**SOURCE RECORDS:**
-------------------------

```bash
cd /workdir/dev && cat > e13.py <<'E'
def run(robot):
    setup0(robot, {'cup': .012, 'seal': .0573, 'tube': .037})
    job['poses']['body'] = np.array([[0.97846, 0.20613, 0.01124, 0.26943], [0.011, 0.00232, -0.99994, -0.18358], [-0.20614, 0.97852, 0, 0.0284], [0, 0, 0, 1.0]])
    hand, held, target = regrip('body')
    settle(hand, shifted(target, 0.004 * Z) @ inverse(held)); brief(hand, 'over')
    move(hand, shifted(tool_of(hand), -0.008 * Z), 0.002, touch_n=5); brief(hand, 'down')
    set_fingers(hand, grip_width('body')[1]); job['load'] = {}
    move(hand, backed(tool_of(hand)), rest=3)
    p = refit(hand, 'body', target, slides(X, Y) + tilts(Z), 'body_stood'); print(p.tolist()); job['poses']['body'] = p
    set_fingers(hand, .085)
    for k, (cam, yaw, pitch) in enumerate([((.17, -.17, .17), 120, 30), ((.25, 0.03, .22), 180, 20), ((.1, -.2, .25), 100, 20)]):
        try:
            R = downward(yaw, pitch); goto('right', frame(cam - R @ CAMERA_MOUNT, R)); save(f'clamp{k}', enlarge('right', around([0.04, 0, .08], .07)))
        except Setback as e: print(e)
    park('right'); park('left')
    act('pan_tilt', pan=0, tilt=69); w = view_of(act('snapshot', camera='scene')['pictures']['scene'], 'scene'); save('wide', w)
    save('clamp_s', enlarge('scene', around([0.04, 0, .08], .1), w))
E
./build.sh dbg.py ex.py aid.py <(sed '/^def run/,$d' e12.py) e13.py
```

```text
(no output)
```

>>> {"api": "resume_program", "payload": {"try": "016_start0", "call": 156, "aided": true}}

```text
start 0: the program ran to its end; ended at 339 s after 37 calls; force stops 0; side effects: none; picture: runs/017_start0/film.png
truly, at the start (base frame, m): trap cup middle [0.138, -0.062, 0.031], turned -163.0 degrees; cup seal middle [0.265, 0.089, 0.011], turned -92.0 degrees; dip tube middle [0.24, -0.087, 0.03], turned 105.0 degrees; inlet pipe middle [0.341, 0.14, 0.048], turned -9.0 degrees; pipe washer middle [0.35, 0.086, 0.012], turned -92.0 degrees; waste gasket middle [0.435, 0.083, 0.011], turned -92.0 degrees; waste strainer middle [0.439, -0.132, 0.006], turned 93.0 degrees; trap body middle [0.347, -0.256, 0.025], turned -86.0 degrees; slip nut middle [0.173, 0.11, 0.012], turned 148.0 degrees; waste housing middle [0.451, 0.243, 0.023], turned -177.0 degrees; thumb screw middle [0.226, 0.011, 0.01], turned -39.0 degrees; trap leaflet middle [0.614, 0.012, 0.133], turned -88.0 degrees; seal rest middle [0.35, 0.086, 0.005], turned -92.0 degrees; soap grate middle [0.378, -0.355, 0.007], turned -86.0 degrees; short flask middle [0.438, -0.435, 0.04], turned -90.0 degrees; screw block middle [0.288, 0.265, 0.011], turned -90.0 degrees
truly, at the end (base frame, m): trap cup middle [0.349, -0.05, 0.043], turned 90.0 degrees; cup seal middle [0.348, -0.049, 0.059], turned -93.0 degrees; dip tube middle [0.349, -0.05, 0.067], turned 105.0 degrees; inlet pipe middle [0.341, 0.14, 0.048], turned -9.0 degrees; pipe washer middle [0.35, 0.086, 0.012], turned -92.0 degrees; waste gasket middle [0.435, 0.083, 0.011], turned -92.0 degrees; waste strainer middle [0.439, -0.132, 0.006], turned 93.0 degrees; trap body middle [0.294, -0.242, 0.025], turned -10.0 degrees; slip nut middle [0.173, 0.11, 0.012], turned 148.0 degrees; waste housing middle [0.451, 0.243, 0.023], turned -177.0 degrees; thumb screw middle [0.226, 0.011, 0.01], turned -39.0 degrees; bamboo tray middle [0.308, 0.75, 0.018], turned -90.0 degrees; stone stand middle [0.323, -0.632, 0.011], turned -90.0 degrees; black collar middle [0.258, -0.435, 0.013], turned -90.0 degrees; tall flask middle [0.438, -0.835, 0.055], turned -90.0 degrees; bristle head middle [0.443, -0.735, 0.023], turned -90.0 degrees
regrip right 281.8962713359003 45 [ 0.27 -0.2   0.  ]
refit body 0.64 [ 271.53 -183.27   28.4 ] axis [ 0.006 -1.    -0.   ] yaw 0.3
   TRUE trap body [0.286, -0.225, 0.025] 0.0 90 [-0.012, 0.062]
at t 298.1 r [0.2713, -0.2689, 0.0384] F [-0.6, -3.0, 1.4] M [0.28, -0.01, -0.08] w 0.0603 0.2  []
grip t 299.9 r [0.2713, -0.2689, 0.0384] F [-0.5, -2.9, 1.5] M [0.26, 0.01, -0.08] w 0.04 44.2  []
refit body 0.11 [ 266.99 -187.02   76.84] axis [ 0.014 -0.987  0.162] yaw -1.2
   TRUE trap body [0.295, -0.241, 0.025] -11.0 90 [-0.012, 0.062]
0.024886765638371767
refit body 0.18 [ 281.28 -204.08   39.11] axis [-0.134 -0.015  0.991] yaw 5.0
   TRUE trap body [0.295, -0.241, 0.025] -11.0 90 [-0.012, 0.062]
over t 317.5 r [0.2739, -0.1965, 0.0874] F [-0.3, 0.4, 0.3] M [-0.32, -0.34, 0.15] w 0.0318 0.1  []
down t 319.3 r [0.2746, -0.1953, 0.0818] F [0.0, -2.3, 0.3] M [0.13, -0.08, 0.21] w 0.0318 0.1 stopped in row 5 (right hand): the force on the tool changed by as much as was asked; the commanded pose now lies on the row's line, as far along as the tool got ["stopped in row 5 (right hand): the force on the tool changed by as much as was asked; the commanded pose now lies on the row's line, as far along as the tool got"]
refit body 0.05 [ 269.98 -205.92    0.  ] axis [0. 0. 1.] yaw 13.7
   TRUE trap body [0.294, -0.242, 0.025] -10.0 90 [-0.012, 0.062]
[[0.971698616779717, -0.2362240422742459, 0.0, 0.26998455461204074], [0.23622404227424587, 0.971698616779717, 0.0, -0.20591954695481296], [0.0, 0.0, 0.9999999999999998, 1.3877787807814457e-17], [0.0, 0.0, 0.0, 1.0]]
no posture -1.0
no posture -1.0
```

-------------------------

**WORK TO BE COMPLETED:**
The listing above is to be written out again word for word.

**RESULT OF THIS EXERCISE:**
```bash
cd /workdir/dev && cat > e13.py <<'E'
def run(robot):
    setup0(robot, {'cup': .012, 'seal': .0573, 'tube': .037})
    job['poses']['body'] = np.array([[0.97846, 0.20613, 0.01124, 0.26943], [0.011, 0.00232, -0.99994, -0.18358], [-0.20614, 0.97852, 0, 0.0284], [0, 0, 0, 1.0]])
    hand, held, target = regrip('body')
    settle(hand, shifted(target, 0.004 * Z) @ inverse(held)); brief(hand, 'over')
    move(hand, shifted(tool_of(hand), -0.008 * Z), 0.002, touch_n=5); brief(hand, 'down')
    set_fingers(hand, grip_width('body')[1]); job['load'] = {}
    move(hand, backed(tool_of(hand)), rest=3)
    p = refit(hand, 'body', target, slides(X, Y) + tilts(Z), 'body_stood'); print(p.tolist()); job['poses']['body'] = p
    set_fingers(hand, .085)
    for k, (cam, yaw, pitch) in enumerate([((.17, -.17, .17), 120, 30), ((.25, 0.03, .22), 180, 20), ((.1, -.2, .25), 100, 20)]):
        try:
            R = downward(yaw, pitch); goto('right', frame(cam - R @ CAMERA_MOUNT, R)); save(f'clamp{k}', enlarge('right', around([0.04, 0, .08], .07)))
        except Setback as e: print(e)
    park('right'); park('left')
    act('pan_tilt', pan=0, tilt=69); w = view_of(act('snapshot', camera='scene')['pictures']['scene'], 'scene'); save('wide', w)
    save('clamp_s', enlarge('scene', around([0.04, 0, .08], .1), w))
E
./build.sh dbg.py ex.py aid.py <(sed '/^def run/,$d' e12.py) e13.py
```

```text
(no output)
```

>>> {"api": "resume_program", "payload": {"try": "016_start0", "call": 156, "aided": true}}

```text
start 0: the program ran to its end; ended at 339 s after 37 calls; force stops 0; side effects: none; picture: runs/017_start0/film.png
truly, at the start (base frame, m): trap cup middle [0.138, -0.062, 0.031], turned -163.0 degrees; cup seal middle [0.265, 0.089, 0.011], turned -92.0 degrees; dip tube middle [0.24, -0.087, 0.03], turned 105.0 degrees; inlet pipe middle [0.341, 0.14, 0.048], turned -9.0 degrees; pipe washer middle [0.35, 0.086, 0.012], turned -92.0 degrees; waste gasket middle [0.435, 0.083, 0.011], turned -92.0 degrees; waste strainer middle [0.439, -0.132, 0.006], turned 93.0 degrees; trap body middle [0.347, -0.256, 0.025], turned -86.0 degrees; slip nut middle [0.173, 0.11, 0.012], turned 148.0 degrees; waste housing middle [0.451, 0.243, 0.023], turned -177.0 degrees; thumb screw middle [0.226, 0.011, 0.01], turned -39.0 degrees; trap leaflet middle [0.614, 0.012, 0.133], turned -88.0 degrees; seal rest middle [0.35, 0.086, 0.005], turned -92.0 degrees; soap grate middle [0.378, -0.355, 0.007], turned -86.0 degrees; short flask middle [0.438, -0.435, 0.04], turned -90.0 degrees; screw block middle [0.288, 0.265, 0.011], turned -90.0 degrees
truly, at the end (base frame, m): trap cup middle [0.349, -0.05, 0.043], turned 90.0 degrees; cup seal middle [0.348, -0.049, 0.059], turned -93.0 degrees; dip tube middle [0.349, -0.05, 0.067], turned 105.0 degrees; inlet pipe middle [0.341, 0.14, 0.048], turned -9.0 degrees; pipe washer middle [0.35, 0.086, 0.012], turned -92.0 degrees; waste gasket middle [0.435, 0.083, 0.011], turned -92.0 degrees; waste strainer middle [0.439, -0.132, 0.006], turned 93.0 degrees; trap body middle [0.294, -0.242, 0.025], turned -10.0 degrees; slip nut middle [0.173, 0.11, 0.012], turned 148.0 degrees; waste housing middle [0.451, 0.243, 0.023], turned -177.0 degrees; thumb screw middle [0.226, 0.011, 0.01], turned -39.0 degrees; bamboo tray middle [0.308, 0.75, 0.018], turned -90.0 degrees; stone stand middle [0.323, -0.632, 0.011], turned -90.0 degrees; black collar middle [0.258, -0.435, 0.013], turned -90.0 degrees; tall flask middle [0.438, -0.835, 0.055], turned -90.0 degrees; bristle head middle [0.443, -0.735, 0.023], turned -90.0 degrees
regrip right 281.8962713359003 45 [ 0.27 -0.2   0.  ]
refit body 0.64 [ 271.53 -183.27   28.4 ] axis [ 0.006 -1.    -0.   ] yaw 0.3
   TRUE trap body [0.286, -0.225, 0.025] 0.0 90 [-0.012, 0.062]
at t 298.1 r [0.2713, -0.2689, 0.0384] F [-0.6, -3.0, 1.4] M [0.28, -0.01, -0.08] w 0.0603 0.2  []
grip t 299.9 r [0.2713, -0.2689, 0.0384] F [-0.5, -2.9, 1.5] M [0.26, 0.01, -0.08] w 0.04 44.2  []
refit body 0.11 [ 266.99 -187.02   76.84] axis [ 0.014 -0.987  0.162] yaw -1.2
   TRUE trap body [0.295, -0.241, 0.025] -11.0 90 [-0.012, 0.062]
0.024886765638371767
refit body 0.18 [ 281.28 -204.08   39.11] axis [-0.134 -0.015  0.991] yaw 5.0
   TRUE trap body [0.295, -0.241, 0.025] -11.0 90 [-0.012, 0.062]
over t 317.5 r [0.2739, -0.1965, 0.0874] F [-0.3, 0.4, 0.3] M [-0.32, -0.34, 0.15] w 0.0318 0.1  []
down t 319.3 r [0.2746, -0.1953, 0.0818] F [0.0, -2.3, 0.3] M [0.13, -0.08, 0.21] w 0.0318 0.1 stopped in row 5 (right hand): the force on the tool changed by as much as was asked; the commanded pose now lies on the row's line, as far along as the tool got ["stopped in row 5 (right hand): the force on the tool changed by as much as was asked; the commanded pose now lies on the row's line, as far along as the tool got"]
refit body 0.05 [ 269.98 -205.92    0.  ] axis [0. 0. 1.] yaw 13.7
   TRUE trap body [0.294, -0.242, 0.025] -10.0 90 [-0.012, 0.062]
[[0.971698616779717, -0.2362240422742459, 0.0, 0.26998455461204074], [0.23622404227424587, 0.971698616779717, 0.0, -0.20591954695481296], [0.0, 0.0, 0.9999999999999998, 1.3877787807814457e-17], [0.0, 0.0, 0.0, 1.0]]
no posture -1.0
no posture -1.0
```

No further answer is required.